Physics and mathematics major Justin Cammarota poses in Geneva during his internship at CERN

Justin Cammarota ’19 may have grown up in the small town of Warminster, Pennsylvania, but as early as eighth grade, he said, he was dreaming of conducting research halfway around the world.

This past summer, the dream became reality. Cammarota became a paid intern at CERN, a European research organization that operates the largest particle physics laboratory in the world near Geneva, Switzerland. A dual major in physics and mathematics, Cammarota was accepted as just one of 20 students from the United States in the research program that welcomed 300 students from around the world.

“I knew I wanted to go to CERN and I just kept looking at what programs they offered,” he said. “The whole experience was amazing, being able to talk with students from other countries about how they are learning, where they are from, and our backgrounds.”

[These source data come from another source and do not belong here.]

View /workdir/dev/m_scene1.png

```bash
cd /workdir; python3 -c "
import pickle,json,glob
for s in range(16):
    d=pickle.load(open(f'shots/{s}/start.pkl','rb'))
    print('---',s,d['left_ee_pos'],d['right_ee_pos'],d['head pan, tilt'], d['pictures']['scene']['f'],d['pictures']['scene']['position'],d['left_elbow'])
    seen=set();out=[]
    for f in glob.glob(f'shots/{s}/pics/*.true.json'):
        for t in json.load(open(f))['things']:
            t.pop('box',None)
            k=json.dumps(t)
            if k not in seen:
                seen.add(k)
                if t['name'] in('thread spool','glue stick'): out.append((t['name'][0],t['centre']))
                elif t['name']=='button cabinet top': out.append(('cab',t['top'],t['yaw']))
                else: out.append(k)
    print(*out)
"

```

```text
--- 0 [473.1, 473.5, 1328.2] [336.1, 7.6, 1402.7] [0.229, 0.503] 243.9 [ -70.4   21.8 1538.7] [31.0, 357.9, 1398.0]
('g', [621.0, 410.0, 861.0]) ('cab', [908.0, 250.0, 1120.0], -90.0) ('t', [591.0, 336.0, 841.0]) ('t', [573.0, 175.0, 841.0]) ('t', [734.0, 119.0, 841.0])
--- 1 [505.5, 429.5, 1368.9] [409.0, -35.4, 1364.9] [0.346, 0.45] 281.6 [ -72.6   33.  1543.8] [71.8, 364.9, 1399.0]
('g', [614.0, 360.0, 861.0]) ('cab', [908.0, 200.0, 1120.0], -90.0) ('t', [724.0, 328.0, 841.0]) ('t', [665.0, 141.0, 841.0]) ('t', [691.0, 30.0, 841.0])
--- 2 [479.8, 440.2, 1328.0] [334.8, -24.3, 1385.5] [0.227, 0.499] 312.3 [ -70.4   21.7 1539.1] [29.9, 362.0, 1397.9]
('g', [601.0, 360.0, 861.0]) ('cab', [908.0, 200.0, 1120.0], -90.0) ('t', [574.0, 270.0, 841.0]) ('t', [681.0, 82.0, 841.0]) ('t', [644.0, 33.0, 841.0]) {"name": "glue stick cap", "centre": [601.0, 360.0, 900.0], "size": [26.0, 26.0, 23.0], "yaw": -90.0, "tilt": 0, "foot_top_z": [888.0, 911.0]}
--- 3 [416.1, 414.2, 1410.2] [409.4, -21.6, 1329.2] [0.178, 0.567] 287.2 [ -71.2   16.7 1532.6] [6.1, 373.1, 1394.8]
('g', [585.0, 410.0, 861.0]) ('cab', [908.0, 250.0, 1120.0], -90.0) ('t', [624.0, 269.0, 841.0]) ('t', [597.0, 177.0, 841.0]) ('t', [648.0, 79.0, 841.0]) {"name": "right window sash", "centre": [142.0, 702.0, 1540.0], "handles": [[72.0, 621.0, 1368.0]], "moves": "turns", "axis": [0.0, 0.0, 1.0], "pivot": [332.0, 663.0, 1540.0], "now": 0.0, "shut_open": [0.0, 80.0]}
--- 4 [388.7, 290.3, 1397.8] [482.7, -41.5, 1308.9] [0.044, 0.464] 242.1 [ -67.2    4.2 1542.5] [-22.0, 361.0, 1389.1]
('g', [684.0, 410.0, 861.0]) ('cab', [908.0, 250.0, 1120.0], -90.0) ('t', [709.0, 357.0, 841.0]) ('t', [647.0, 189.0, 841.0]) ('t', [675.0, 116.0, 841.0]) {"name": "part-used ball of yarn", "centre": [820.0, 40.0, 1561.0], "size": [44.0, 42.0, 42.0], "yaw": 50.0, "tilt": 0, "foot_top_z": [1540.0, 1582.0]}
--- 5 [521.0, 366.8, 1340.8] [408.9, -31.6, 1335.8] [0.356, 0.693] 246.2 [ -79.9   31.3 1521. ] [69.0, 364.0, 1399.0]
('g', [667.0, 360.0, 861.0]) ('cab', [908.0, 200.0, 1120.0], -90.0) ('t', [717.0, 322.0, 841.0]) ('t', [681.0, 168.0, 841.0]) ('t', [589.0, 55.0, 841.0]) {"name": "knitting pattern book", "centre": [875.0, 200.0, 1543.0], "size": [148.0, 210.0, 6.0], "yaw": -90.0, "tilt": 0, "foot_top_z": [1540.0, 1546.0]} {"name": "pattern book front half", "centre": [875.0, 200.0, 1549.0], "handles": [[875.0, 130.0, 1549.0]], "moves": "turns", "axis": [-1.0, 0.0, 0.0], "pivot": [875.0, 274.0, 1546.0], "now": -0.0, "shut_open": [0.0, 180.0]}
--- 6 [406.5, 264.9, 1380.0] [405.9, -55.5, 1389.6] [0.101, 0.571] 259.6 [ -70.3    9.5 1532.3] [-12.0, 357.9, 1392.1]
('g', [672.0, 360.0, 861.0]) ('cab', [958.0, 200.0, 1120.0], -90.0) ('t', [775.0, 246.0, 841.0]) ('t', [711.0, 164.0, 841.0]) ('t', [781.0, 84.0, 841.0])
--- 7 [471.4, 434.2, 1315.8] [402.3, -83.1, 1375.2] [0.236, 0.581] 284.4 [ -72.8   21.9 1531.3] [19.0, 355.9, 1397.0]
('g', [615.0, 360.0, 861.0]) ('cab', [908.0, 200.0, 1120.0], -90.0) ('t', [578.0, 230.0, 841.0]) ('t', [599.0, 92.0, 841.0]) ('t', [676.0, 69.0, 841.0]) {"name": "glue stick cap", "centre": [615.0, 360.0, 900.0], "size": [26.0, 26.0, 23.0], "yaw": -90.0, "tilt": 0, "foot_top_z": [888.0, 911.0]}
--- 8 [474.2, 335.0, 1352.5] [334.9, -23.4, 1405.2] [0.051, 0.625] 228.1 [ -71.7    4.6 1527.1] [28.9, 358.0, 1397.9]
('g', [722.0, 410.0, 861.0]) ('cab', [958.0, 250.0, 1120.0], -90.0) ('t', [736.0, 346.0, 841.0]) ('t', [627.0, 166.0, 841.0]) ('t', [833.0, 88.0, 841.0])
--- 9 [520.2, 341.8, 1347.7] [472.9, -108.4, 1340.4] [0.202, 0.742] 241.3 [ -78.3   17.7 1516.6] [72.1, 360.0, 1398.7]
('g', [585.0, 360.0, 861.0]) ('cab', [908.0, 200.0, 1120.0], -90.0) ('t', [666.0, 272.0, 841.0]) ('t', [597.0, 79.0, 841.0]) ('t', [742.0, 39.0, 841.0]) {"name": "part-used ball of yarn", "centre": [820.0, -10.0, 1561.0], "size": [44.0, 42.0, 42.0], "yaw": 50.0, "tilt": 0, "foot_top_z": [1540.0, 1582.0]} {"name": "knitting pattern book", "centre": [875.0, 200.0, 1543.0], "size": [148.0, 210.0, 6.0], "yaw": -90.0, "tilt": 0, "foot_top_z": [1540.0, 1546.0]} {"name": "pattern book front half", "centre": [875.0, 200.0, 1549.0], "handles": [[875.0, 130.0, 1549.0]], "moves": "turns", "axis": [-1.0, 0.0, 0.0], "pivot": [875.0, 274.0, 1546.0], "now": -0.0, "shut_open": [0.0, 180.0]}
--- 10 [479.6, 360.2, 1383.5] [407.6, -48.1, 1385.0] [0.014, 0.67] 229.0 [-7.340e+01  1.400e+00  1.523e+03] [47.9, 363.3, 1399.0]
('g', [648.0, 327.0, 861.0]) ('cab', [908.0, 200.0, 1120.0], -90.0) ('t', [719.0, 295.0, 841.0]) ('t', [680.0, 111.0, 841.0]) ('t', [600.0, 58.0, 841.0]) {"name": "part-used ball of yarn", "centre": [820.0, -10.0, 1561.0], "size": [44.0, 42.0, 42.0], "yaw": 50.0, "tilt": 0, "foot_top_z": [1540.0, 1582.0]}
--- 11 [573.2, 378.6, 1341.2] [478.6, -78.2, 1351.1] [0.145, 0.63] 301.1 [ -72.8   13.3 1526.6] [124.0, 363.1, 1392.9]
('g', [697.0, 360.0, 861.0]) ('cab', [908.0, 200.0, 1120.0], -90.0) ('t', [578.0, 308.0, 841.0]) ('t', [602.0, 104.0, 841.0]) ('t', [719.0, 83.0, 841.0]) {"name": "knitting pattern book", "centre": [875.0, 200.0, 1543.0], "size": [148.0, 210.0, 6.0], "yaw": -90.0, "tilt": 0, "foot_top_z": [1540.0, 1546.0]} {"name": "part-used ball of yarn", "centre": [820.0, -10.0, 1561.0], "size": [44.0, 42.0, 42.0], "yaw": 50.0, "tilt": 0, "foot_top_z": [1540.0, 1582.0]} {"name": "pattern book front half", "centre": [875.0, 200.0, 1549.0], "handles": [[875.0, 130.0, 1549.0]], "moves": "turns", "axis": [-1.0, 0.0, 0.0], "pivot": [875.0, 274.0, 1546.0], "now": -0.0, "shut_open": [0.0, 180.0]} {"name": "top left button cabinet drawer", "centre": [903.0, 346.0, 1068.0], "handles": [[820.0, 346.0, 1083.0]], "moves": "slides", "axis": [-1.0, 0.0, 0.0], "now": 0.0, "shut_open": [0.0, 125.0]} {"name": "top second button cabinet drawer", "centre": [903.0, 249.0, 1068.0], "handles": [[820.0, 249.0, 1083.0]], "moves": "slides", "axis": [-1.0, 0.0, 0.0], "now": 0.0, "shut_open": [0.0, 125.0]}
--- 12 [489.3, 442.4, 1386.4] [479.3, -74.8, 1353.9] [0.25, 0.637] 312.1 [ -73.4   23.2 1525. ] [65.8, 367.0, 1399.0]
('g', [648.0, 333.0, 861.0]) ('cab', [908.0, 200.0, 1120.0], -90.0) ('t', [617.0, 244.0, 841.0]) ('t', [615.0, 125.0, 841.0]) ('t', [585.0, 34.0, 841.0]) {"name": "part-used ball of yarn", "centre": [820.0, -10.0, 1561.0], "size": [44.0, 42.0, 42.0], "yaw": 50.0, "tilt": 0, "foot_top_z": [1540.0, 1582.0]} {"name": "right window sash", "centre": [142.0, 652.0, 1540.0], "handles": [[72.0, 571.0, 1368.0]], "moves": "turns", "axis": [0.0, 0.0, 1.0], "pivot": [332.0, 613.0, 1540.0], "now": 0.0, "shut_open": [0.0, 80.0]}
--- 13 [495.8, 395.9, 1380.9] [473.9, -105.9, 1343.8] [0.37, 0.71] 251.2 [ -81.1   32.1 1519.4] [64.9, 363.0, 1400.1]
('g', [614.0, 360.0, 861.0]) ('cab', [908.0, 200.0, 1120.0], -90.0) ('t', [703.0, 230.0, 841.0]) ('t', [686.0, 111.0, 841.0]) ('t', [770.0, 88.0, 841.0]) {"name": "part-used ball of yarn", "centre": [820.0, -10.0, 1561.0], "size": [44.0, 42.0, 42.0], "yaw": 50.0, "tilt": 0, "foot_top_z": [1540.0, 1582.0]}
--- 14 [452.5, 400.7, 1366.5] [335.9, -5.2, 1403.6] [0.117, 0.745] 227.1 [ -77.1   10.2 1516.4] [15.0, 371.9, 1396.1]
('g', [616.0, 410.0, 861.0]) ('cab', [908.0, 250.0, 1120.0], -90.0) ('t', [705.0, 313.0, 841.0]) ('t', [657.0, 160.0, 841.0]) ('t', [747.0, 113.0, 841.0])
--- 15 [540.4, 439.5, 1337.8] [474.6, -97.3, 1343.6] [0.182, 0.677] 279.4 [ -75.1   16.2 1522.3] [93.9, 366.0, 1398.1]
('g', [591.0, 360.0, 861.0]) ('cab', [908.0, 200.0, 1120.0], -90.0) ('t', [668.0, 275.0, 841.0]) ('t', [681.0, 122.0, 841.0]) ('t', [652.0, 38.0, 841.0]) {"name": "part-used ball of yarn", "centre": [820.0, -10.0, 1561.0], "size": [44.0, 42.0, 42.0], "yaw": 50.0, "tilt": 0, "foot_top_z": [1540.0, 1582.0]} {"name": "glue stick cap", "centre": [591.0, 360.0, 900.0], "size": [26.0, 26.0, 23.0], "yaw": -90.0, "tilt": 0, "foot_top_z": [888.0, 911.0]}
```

The National Science Foundation provided funding toward the research stipend, a daily per diem, and travel expenses of Cammarota’s program, which included math and physics research and coding that focused on the internal structure of matter. The research sought to develop tools that could have future applications such as cooling technology for proton therapy and other treatments happening at hospitals and medical facilities.

The internship in Switzerland is the second paid internship Cammarota has completed. For the first, he lived in Chicago for a 10-week internship at FermiLab the summer after his sophomore year. Run by the Department of Energy, the FermiLab internship is highly competitive, with just 20 students in the program. 

“We were studying changes to magnets, coding results into software, and looking at different parameters of how energy changes and what the reactions would be,” he said. “These internships gave me a lot of ideas to bring back to LVC about how to use different programs. I wasn’t afraid to learn something new and just jump in to figure it out.”

Cammarota prepared for these internship experiences by spending his first summer of College living on campus and working with the Math-Physics Research Group. Mathematics and physics department faculty and students collaborate on quantum information science topics. Through this work, he learned that he enjoyed working on a computer to complete calculations and the research environment.

To help cover the additional expenses around his internships, Cammarota used the stipend from his John Bowman Allwein Scholarship at LVC. The College’s highest academic scholarship, Allwein Scholars receive full tuition for all four years along with a stipend to support research, travel, or study expenses. 

After graduation, Cammarota will pursue his Ph.D. in physics at the College of William & Mary starting this fall.

“My ultimate goal is to conduct research on theoretical high-energy physics at a graduate school,” he said. “I would maybe do some teaching and have research assistants working in the math-physics area, studying the math that explains what happens with the physics.”